It is for Congress, not the court, to write such requirements into the statute. Cf. 62 Cases of Jam v. United States, 340 U.S. 593, 600-01, 71 S. Ct. 515, 95 L. Ed. 566 (1951). The court must confine itself to construction of the law as it is, 82 C.J.S. Statutes § 312 at 531, and, as written, the Act does not require the ITC notice to include the information which plaintiffs claim should have been included. Plaintiffs' claim that the notice was deficient is therefore without merit.
Plaintiffs also argue that the notice was insufficient because it did not reasonably define the scope of the investigation, as a result of which "interested parties were operating in a vacuum without any notice as to the issues to be met by them." Plaintiffs' Post-Trial Memorandum at 38. This argument is also without merit. The announcement specifies the product to be investigated, the statutory authority for the investigation and the purpose of the investigation. Significantly, plaintiffs do not indicate what additional information should or could have been included in the announcement, and the court finds that the notice was sufficient to apprise the public of the nature and scope of the ITC investigation.
For all the foregoing reasons, the court concludes that the good cause determination and the notice of investigation by the ITC were proper and finds all of plaintiffs' arguments to the contrary to be without merit.
B. Alleged Violations By the President
In addition to the alleged violations of the Act by the ITC already discussed, plaintiffs also claim that the Act was violated in several respects by the President and his delegates.
The court finds each of these claims to be without merit.
1. Plaintiffs' first contention is that the President violated § 202(b)(1) of the Act, 19 U.S.C. § 2252(b)(1). That section provides, in pertinent part, that
within 60 days after receiving a report from the commission containing an affirmative finding under section 2251(b) . . . the President shall (1) determine what method and amount of import relief he will provide . . ., and publish in the Federal Register that he has made such determination; . . .
The President received the report from the ITC in this case on February 8, 1977. On April 6, 1977, within 60 days after the President received the report, he published in the Federal Register a copy of a memorandum he had sent to STR Strauss on April 1, 1977, Federal Register, vol. 42, No. 66, Wednesday, April 6, 1977 (D. Ex. I). The memorandum stated in part that
pursuant to section 202(b) of the Trade Act of 1974 . . . I have determined the action I will take with respect to the report of the U. S. International Trade Commission (USITC) dated February 8, 1977, concerning the results of its investigation on non-rubber footwear . . . .
I have determined that the import relief remedy recommended by the USITC does not provide a balance among the various interests involved. Therefore, I am directing you to negotiate and conclude the necessary agreements with the appropriate foreign exporting countries to moderate the problems caused to our domestic footwear manufacturers, workers and communities by rapid shifts in foreign exports of non-rubber footwear to the United States. This should be a short term program sufficient to allow the domestic industry to become more competitive.

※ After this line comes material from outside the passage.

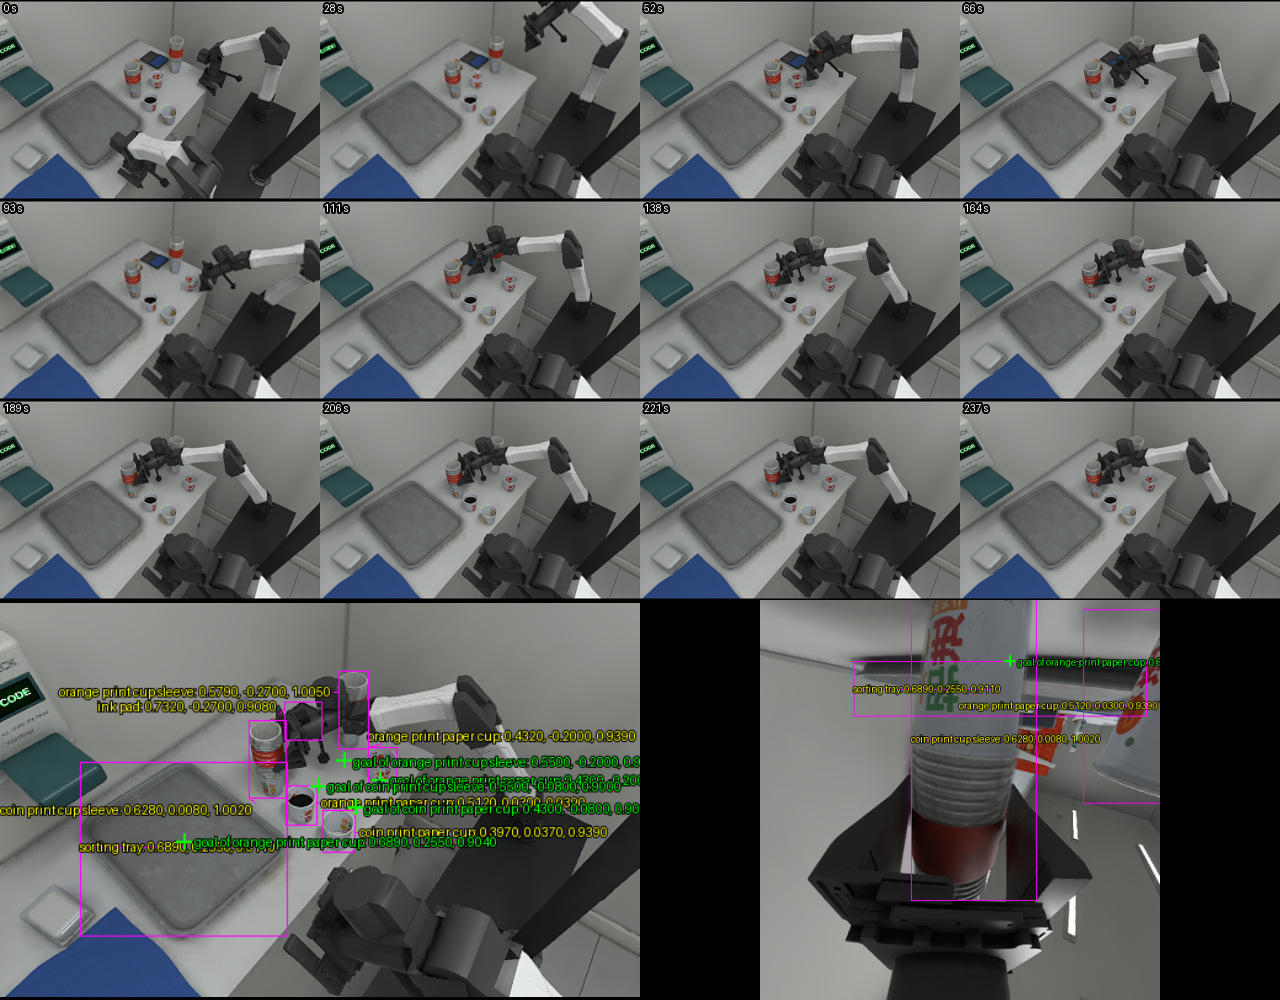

In seeking these agreements you should remain mindful of the interests of American consumers and the difficult economic problems faced by a number of our trading partners, in particular the developing country suppliers with serious balance of payment deficits.
Plaintiffs argue that the President's memorandum was insufficient to comply with § 201(b)(1) because it did not detail the "Substance of the determination by the President . . . in specific terms of "method and amount,' " Plaintiffs' Post-Trial Memorandum at 111 (emphasis in original), and because it did not provide the requisite information for Congressional review of the President's determination pursuant to § 203(c)(1) of the Act, 19 U.S.C. § 2253(c)(1). Id. at 113. Plaintiffs' arguments are based upon a misreading of the statute and must therefore be rejected.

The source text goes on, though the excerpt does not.